2nd Liminal Space at the ]a[ Research Day

On 12.11.2020 DAD’s Niko Wahl presented our intermediate results on the third research day of the Academy of Fine Arts, Vienna. Due to COVID-19, this event was an online ZOOM meeting. The goal of the ]a[ research days is to give an overview of all ongoing research projects at the academy including discussions with all participating colleagues.

Niko Wahl gave a short introduction of our project and an overview of DAD’ s collaborations with three different museums, where we work with an archive of an ethnological journal, a fine arts gallery and the statues in the Academy’s Glyptothek.

Since our work with the Austrian Museum of Folk Life and Folk Art and with the Belvedere, Vienna, has already been documented in previous blogposts [1][2], lets turn to the presentation of plaster casts at the Academy‘s Glyptothek, which we explored with Dusty, an off-the-shelf household robot.

Many people associate Artificial Intelligence (AI) with the development of ever more powerful and dextrous robots, along with horror scenarios of these machines taking over the planet.

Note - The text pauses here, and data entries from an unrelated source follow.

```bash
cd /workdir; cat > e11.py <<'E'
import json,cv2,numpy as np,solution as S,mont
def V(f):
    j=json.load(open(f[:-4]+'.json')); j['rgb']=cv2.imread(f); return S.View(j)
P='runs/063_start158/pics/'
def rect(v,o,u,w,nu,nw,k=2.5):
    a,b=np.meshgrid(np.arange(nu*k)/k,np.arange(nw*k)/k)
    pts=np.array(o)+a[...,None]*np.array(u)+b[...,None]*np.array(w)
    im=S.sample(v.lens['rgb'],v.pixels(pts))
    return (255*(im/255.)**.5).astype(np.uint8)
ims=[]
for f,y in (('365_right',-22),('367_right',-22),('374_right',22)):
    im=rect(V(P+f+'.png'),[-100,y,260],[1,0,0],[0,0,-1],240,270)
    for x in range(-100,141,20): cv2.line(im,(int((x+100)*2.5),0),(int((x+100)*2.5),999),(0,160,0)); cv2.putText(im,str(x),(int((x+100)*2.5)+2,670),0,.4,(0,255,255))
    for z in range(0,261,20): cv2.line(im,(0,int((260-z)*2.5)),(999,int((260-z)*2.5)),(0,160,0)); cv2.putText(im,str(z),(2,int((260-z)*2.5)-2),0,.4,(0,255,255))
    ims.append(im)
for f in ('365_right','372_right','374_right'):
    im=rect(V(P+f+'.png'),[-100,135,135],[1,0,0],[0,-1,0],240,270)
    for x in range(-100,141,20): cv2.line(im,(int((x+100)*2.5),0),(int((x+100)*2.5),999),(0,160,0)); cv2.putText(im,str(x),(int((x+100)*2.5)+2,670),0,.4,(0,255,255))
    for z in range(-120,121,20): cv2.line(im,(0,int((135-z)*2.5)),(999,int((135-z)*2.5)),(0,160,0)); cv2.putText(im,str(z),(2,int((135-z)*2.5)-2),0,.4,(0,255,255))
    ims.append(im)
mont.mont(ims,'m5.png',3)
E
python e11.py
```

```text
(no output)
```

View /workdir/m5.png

In reality robots are a small part of AI which is rather dominated by machine learning software solutions powering your Internet search engine, the natural language interface to your mobile phone, online music, movie and product recommendations and many other everyday technologies.

On the other hand, many people already own robots with limited forms of AI, for instance vacuum cleaning robots. What if we confront such a household robot with a – supposedly obsolete – museum collection of historic plaster copies of famous statues, whose very physis seems to be made of dust.

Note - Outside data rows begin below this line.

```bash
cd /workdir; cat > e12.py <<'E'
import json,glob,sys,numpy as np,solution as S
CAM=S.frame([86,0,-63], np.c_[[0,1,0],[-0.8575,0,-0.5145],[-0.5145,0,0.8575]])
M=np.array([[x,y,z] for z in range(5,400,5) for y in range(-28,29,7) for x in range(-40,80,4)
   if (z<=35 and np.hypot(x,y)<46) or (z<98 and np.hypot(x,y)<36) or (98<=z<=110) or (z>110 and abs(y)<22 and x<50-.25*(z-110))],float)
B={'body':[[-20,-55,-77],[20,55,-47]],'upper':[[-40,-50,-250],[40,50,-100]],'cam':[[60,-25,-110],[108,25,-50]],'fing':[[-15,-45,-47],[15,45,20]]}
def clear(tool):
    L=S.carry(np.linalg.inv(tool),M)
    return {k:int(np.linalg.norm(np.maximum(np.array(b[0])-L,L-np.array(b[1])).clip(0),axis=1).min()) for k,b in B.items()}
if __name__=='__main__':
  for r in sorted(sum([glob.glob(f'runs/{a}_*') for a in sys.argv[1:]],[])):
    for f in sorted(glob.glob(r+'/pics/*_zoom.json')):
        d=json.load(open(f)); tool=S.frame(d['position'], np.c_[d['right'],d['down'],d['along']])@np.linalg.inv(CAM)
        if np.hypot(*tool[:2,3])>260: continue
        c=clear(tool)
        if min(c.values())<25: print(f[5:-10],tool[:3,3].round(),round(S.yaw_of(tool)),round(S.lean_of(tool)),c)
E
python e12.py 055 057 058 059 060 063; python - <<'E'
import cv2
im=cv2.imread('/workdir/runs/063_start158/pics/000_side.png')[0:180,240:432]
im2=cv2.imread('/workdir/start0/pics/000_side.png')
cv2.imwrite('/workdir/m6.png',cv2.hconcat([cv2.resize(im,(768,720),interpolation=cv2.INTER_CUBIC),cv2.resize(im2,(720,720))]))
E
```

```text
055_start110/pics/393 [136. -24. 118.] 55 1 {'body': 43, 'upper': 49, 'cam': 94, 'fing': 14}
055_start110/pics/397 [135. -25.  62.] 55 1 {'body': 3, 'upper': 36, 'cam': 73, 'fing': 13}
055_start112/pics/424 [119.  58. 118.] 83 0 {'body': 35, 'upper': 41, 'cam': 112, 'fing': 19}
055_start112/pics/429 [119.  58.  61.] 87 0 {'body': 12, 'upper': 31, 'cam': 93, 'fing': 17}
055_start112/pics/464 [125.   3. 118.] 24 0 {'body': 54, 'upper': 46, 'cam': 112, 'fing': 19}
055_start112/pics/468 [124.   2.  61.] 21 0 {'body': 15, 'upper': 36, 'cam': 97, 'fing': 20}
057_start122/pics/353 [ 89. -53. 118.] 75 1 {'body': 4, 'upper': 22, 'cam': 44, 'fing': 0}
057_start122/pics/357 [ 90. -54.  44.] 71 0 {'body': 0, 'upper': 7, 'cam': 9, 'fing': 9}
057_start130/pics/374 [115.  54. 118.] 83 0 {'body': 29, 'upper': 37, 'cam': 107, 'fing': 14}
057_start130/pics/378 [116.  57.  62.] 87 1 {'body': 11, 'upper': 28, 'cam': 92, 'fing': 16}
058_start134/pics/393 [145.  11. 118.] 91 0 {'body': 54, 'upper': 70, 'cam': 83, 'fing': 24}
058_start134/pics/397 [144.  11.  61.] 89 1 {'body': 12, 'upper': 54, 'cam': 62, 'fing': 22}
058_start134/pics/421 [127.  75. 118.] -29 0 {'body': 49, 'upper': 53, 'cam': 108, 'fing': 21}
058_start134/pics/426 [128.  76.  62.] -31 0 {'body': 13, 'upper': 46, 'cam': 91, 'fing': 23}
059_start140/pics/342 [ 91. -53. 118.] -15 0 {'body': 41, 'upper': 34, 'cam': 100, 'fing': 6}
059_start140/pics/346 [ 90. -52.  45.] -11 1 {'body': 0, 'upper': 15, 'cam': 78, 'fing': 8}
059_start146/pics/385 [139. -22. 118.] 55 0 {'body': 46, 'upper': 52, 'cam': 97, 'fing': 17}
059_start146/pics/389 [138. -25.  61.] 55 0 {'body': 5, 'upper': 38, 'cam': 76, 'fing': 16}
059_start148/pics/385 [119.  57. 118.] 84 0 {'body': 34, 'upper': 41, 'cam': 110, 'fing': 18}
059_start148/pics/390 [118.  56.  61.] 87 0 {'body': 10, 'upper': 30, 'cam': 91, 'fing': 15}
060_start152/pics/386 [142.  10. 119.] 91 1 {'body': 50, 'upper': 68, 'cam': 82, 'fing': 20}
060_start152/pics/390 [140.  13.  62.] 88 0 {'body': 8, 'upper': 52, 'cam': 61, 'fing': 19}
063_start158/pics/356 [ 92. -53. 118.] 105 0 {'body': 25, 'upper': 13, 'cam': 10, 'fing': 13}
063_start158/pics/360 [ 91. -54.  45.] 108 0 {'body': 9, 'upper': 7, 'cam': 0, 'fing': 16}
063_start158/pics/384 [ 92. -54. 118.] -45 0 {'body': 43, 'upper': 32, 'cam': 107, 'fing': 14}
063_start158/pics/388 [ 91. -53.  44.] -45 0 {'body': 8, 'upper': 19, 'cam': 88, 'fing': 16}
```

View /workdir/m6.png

The robot takes its own route through the museum space. Following its built-in algorithms it perpetually finds new ways through the collection. It seemingly decides for itself in what order to visit the museum objects, all the time metaphorically internalizing the objects of art while inhaling their dust.

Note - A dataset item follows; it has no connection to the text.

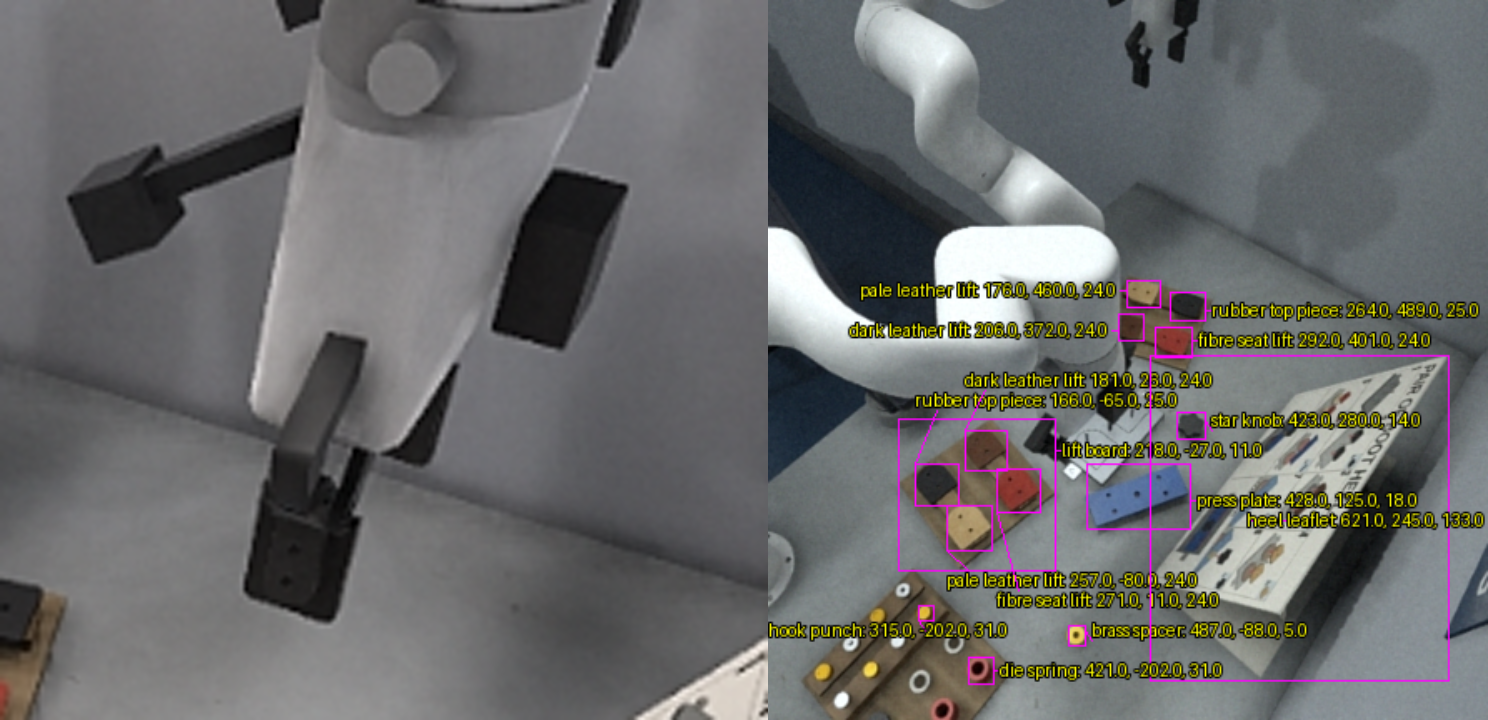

Other visitors are free to follow the robot on its path through the museum space engaging with its exhibition narrative. They might benefit form surprising relationships between objects of art established by the often creative course of the robot. Smart last generation vacuum cleaning robots are able to share their sensory experiences with others of their kind. These shared experiences usually are measurements of objects and how to avoid them when traversing a room. But what if this cloud communication, usually not accessible to us, deals with objects of art instead of everyday items? Will meeting David or the Pieta change the robots’ discourse? What if the robot meets a portrait of itself?